Thursday, May 11, 2017

Be Kind to Your Knees

Being a former ballet dancer, I have seriously abused my knees such that, later in life, they can sometimes hurt. So I'm writing a post on how to be kind to your knees in everyday life.

According to noted Tai Chi master Michael Chou of Los Angeles, CA, improper use of or failure to use the knees is one of the primary causes of back pain, leg pain and joint pain in the lower body. In a recent workshop, Chou explained that the knees form a major part of the body's shock absorption system, and that proper use of the knees prevented excessive strain on the other joints and the spine.

He also pointed out that most people bend over at the waist when picking something up off the ground rather than bending the knees to get closer to the ground. Because the knee joints are such a vital part of the body's structural system, it's important to consciously use them as much as possible. More importantly, the knees tend to deteriorate from lack of use. Chou added that one should use the knees frequently -- or eventually lose the use of them at all! Use 'em or lose 'em.
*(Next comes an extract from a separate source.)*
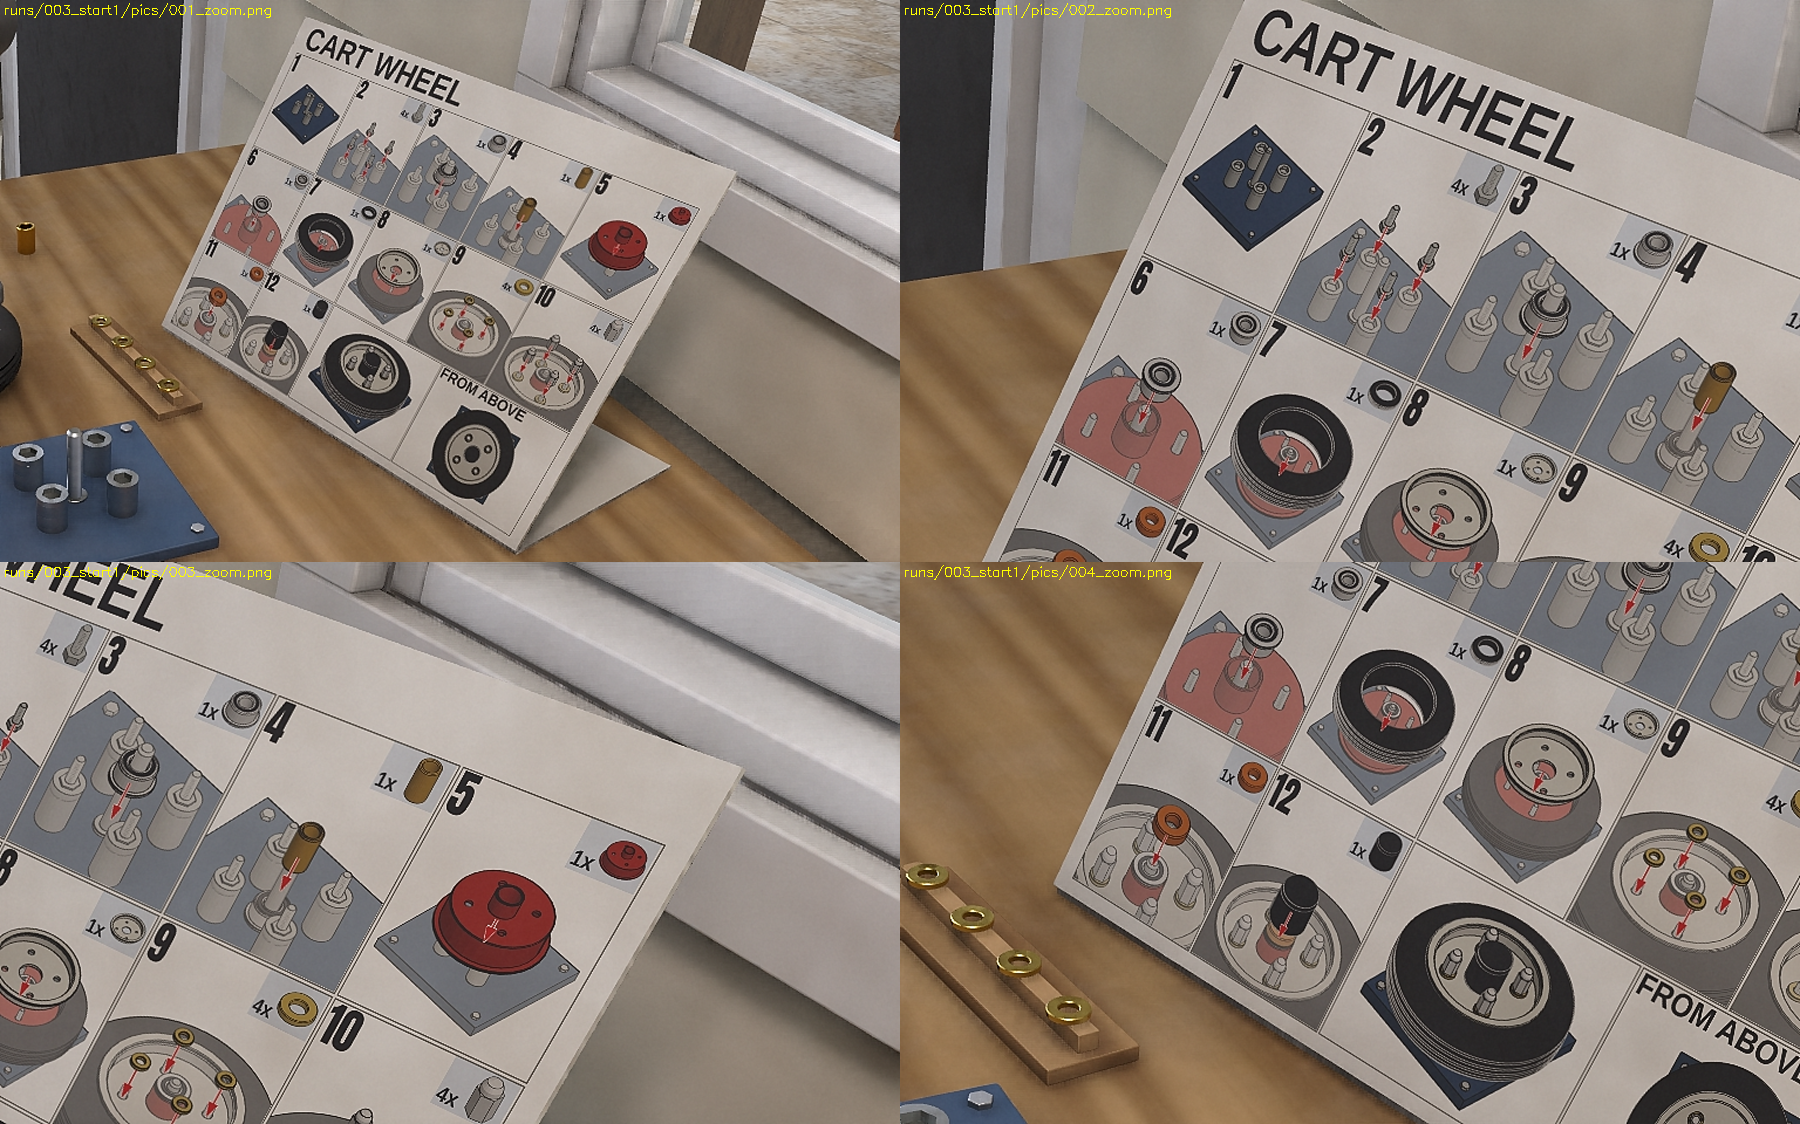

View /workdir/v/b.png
If you are like me and have already abused your knees, nutrition is one natural way to address any knee pain you might experience. According to health expert Jason Theodosakis, M.D, there are foods you can add to your diet to support joint health? And when talking about joint health, consider this doesn't just mean the point where the two bones come together. It also includes cartilage, the tissue between the joint bones, tendons, the tissue that connects muscles to bones, ligaments, the tissue that connects bones to other bones, and synovium, the lubricant fluid that protects from bones rubbing each other. To keep your joints working for you and keeping you active and mobile, just doing the right type exercise and making sure you are eating foods that help keep joints strong can make a big difference.

Joint Friendly Diet
Fruits and vegetables are an especially important part of a joint friendly diet as they provide you with antioxidants to fight off free radicals that can be damaging to joints. Make sure for joint health that you are particularly including the antioxidants vitamin A, vitamin C, vitamin E and selenium. Antioxidants like wheat sprouts and nutrients that stimulate your body to produce stem cells both help joint mobility and decrease pain. Natural nutrition is a better solution than over-the-counter inflammatory drugs, which can suppress healing and cause side effects, such as stomach ulcers. Good food sources for vitamin A include dark green leafy vegetables like spinach, carrots, pumpkin, cantaloupe, mangoes, butternut squash, and asparagus. For vitamin C make sure you are eating foods such as grapefruit, papaya, oranges, mangoes, berries, broccoli, red peppers and asparagus. Vitamin E can be added to the diet by eating foods such as avocados, whole grain bread and cereal, peanut butter and seeds such as sunflower. And selenium can be found in salmon, Brazil nuts, oatmeal and brown rice.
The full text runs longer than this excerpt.